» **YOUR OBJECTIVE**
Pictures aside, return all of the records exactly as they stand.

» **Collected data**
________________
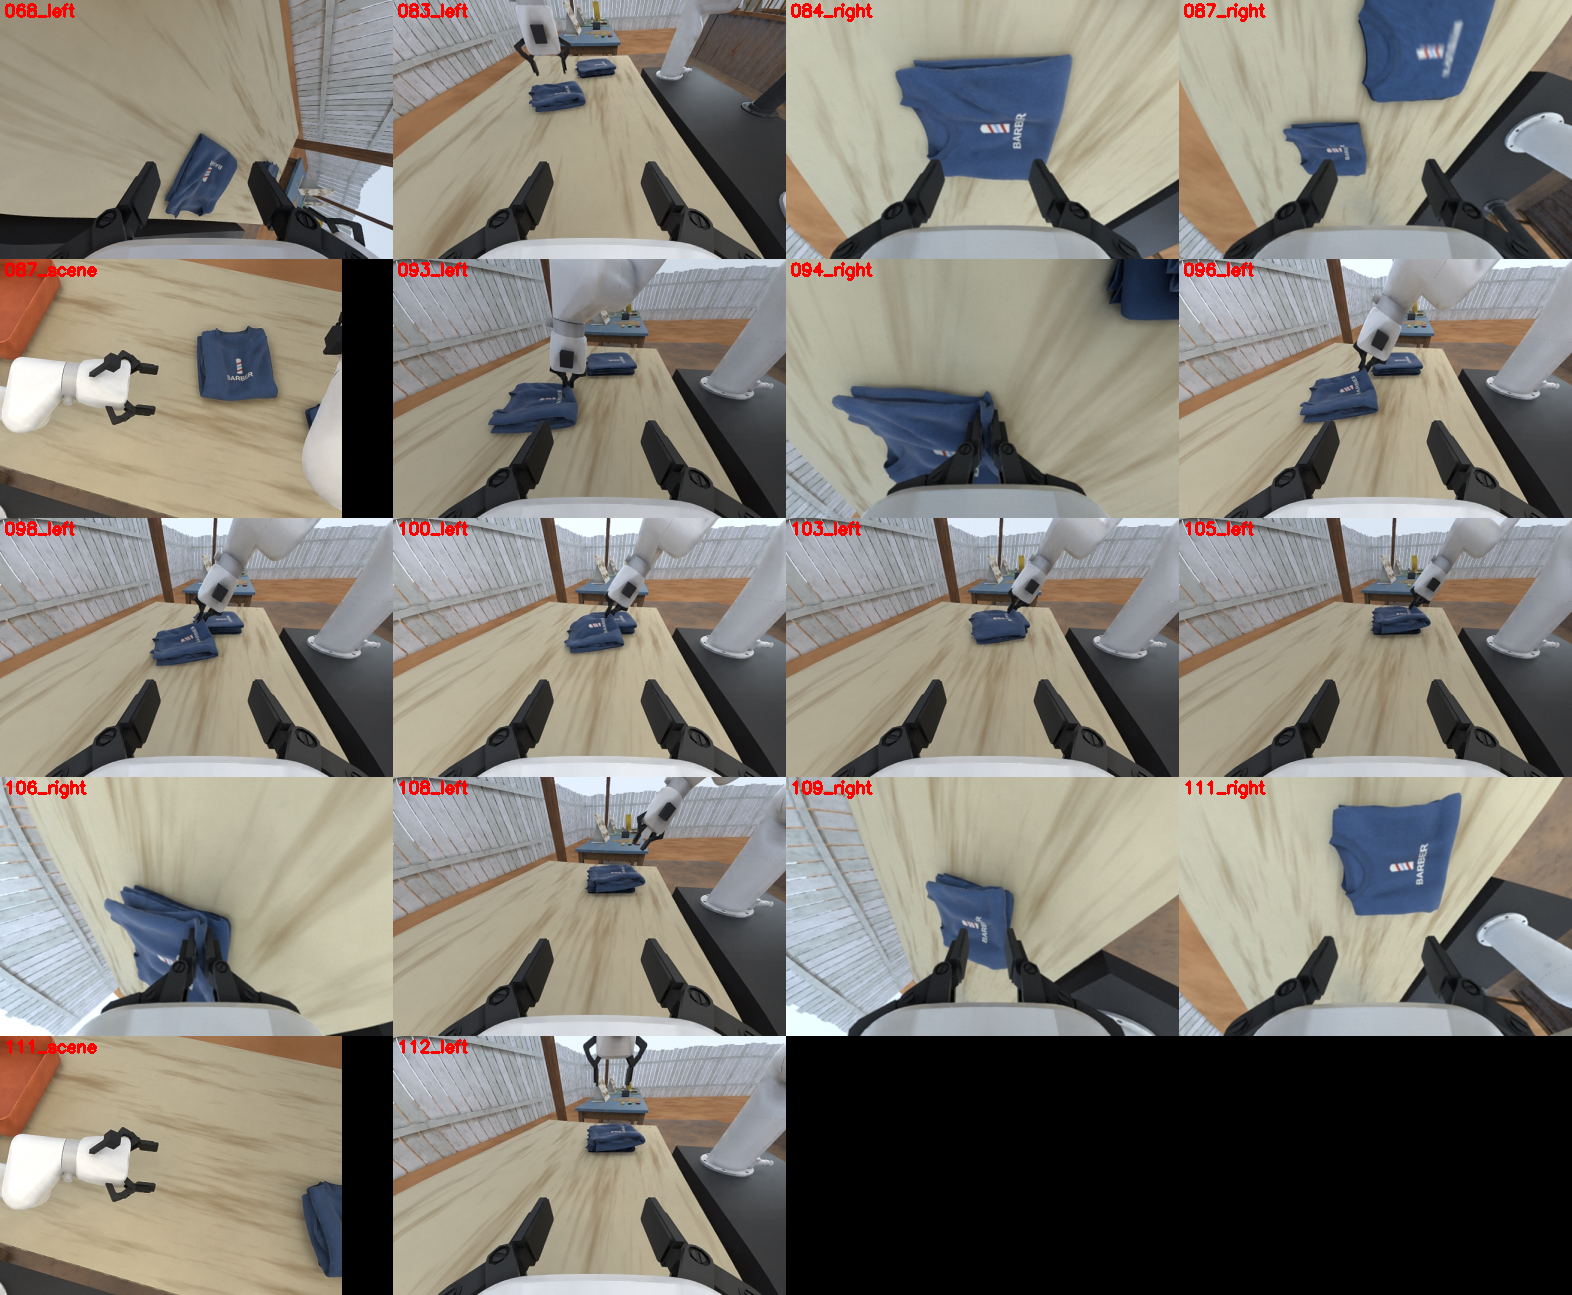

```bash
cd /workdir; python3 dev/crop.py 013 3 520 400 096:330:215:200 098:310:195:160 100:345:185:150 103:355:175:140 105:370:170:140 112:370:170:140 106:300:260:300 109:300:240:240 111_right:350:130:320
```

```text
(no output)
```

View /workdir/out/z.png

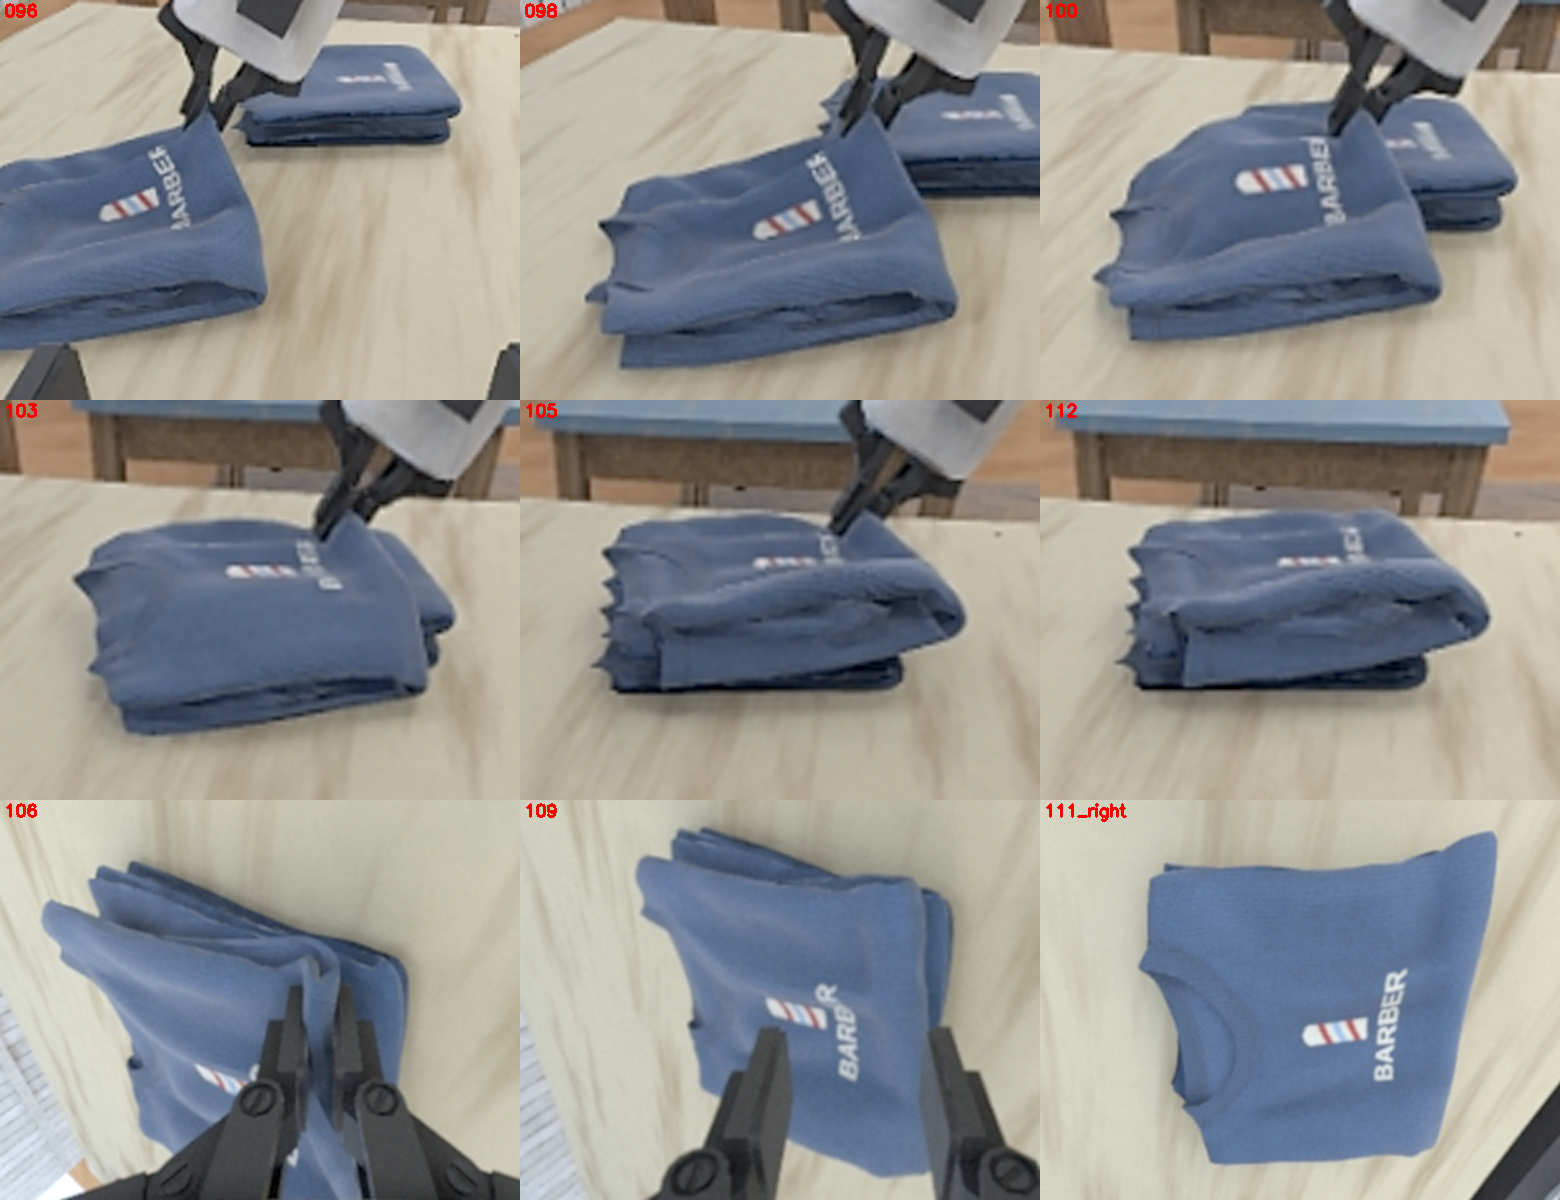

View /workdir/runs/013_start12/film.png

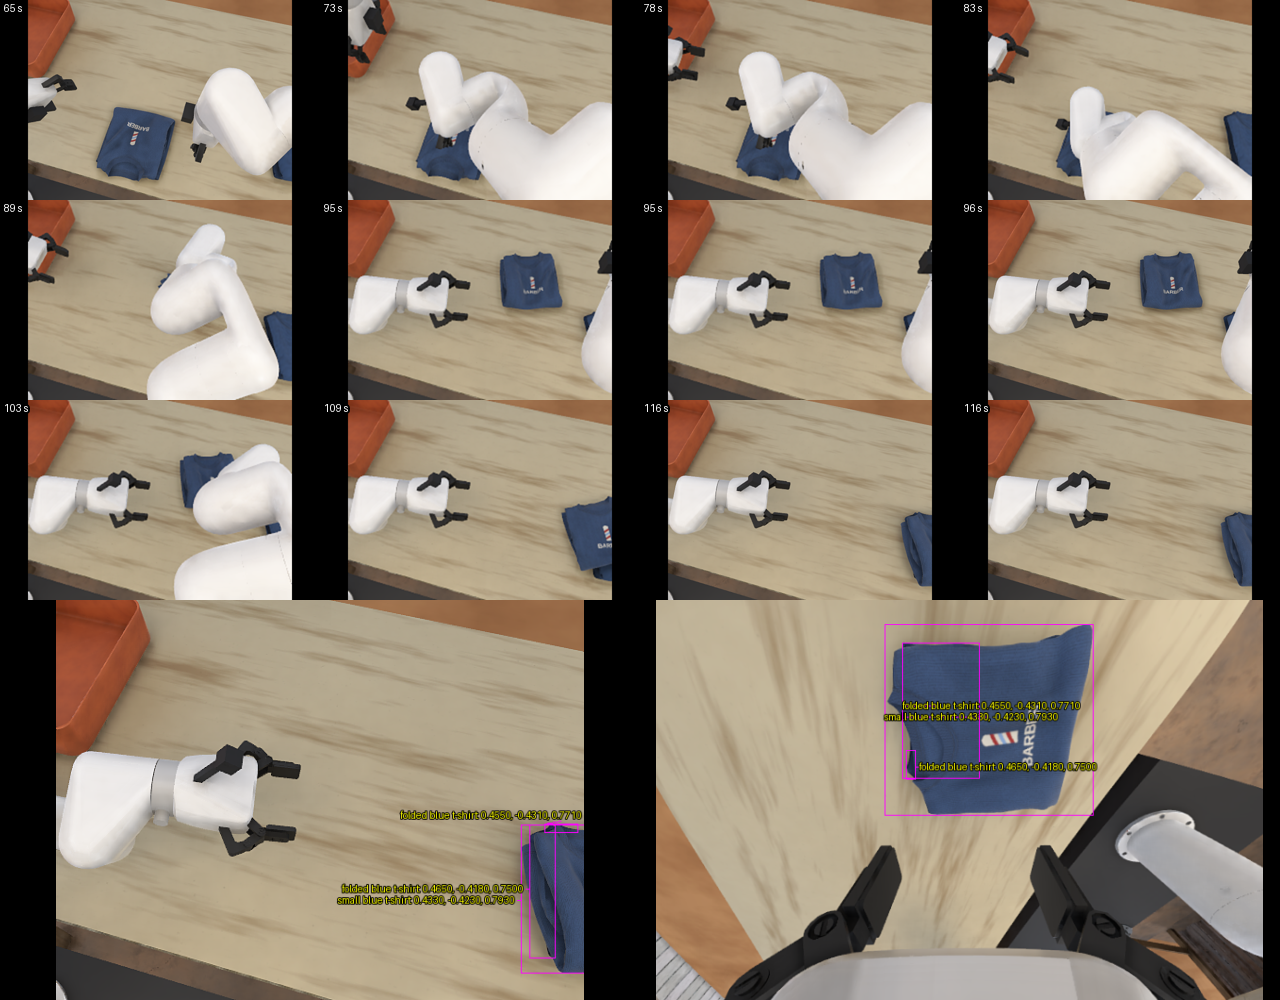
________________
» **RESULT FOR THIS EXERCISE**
```bash
cd /workdir; python3 dev/crop.py 013 3 520 400 096:330:215:200 098:310:195:160 100:345:185:150 103:355:175:140 105:370:170:140 112:370:170:140 106:300:260:300 109:300:240:240 111_right:350:130:320
```

```text
(no output)
```

View /workdir/out/z.png


View /workdir/runs/013_start12/film.png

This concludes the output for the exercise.